Drilling in unconventional formation like gas hydrate brings up new challenges to the drilling industry. Gas hydrates are known as solid crystalline substances where a large amount of methane is trapped within the crystalline structure of the water, forming ice or ice-like substance. Drilling in a gas hydrate formation generates cuttings with gas hydrates. Decomposing gas hydrates from cuttings can produce a large amount of gas in the annulus section due to a change in temperature and pressure as proceed to the wellhead, which might cause a gas kick [61, 199].

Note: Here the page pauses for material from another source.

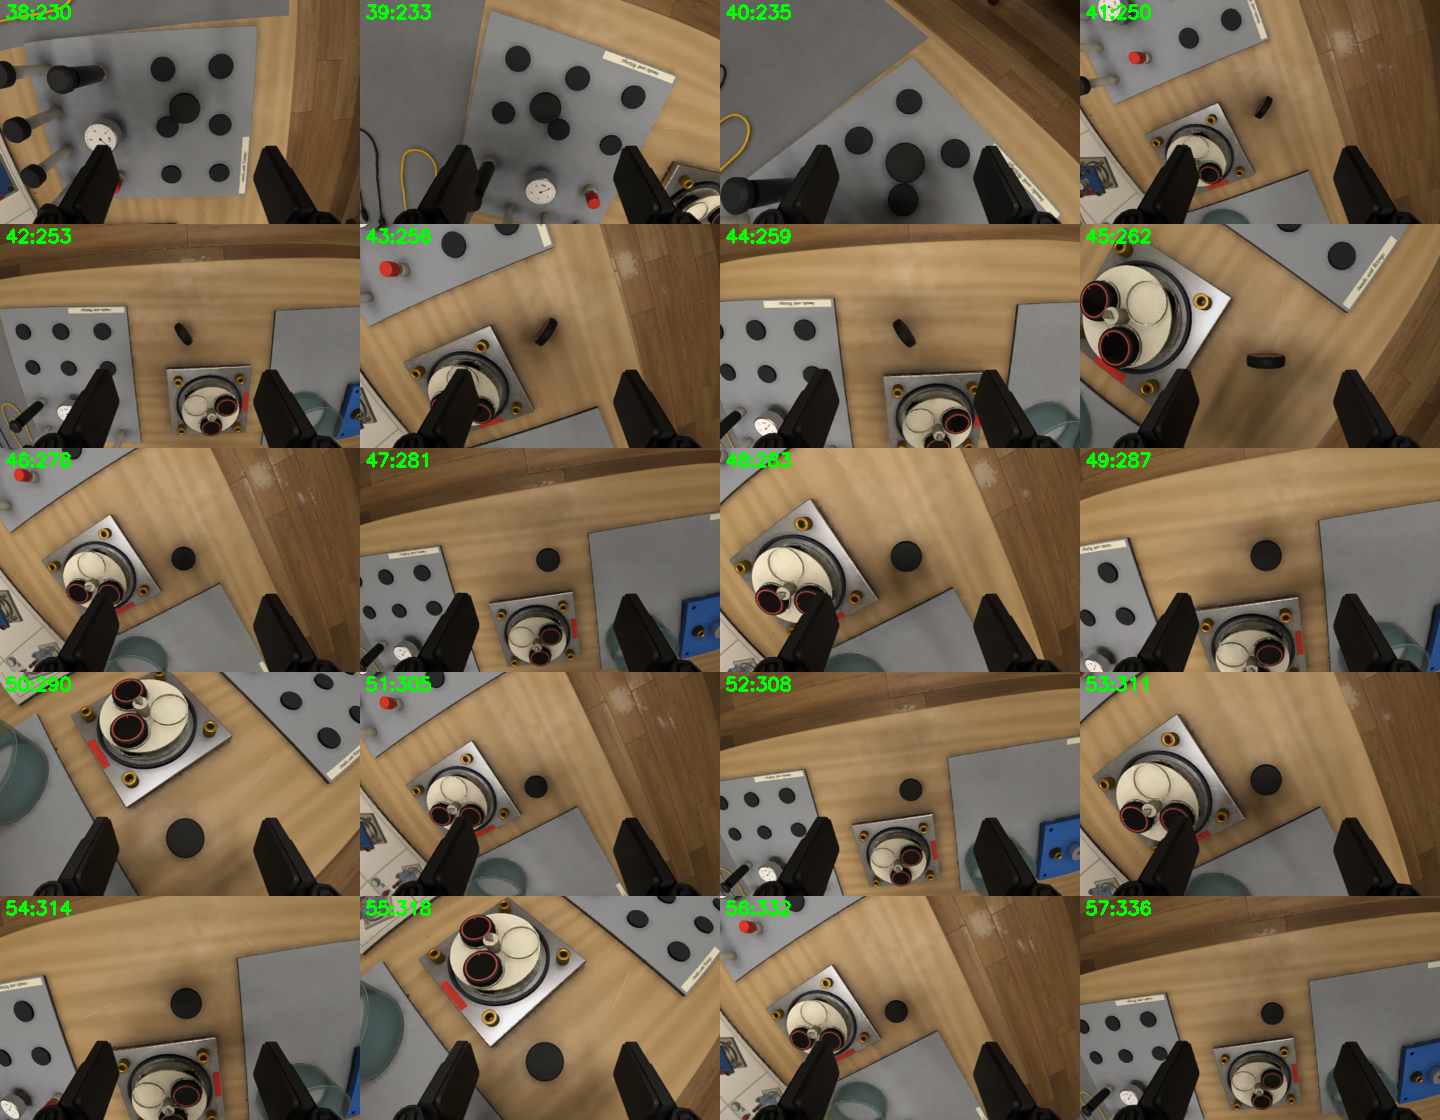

Any kick from the gas hydrate formation may comprise of a mixture of solid, gas and liquid flow [106, 197]. Hydrates dissociation during drilling operations can cause wellbore instability. Also, there might be hydrate formation in the BOP, wellhead and choke like while circulating a gas kick from the wellbore [125]. Many researchers [61, 106, 179, 197, 199] investigated the gas kick behaviour for a hydrate formation considering a multiphase flow behaviour. However, in-depth research on gas hydrate kick modelling still needs attention from the researcher.

7 Conclusion

Conventional overbalanced drilling is not always feasible when drilling in critical reservoir conditions and narrow drilling windows. Managed pressure drilling offers a technical solution to the petroleum industry to explore complex geological formation. Early kick detection plays a vital role in offshore MPD, where kick volume tolerance is crucial. In this manuscript, environmental variables for gas kick and different kick detection methods discussed systematically. However, considerable uncertainty is involved in kick warning sign in terms of reservoir type, geological nature, drilling depth and orientation. This study summarized different early kick detection warning signs with their significance level. In any drilling operation, the response to kick should be appropriately stated based on the kick intensity and propagation rate along the wellbore. Different responses to kick and kick mitigation algorithms for MPD are systemically analyzed in this study. Several alternative responses to kick during MPD are available, but each response to kick has its limitations. Four responses (i.e. shut-in well, modified pump shutdown method, increasing casing pressure, and increasing the pump rate) are to be more efficient than others. Researchers proposed different decision- making trees for kick response; however, a single decision-making criterion for kick response cannot be applied in all drilling environments. Therefore, this work suggests further improvement in managing kick response behaviour. Finally, this work summarizes recent progress and scope for further studies in the drilling methods. Future research should focus on the recent progress of advanced machine learning methods, and geologically challenging HPHT well and hydrate reservoir. A CFD study can be used to simulate gas kick behaviour in the wellbore at the different drilling conditions.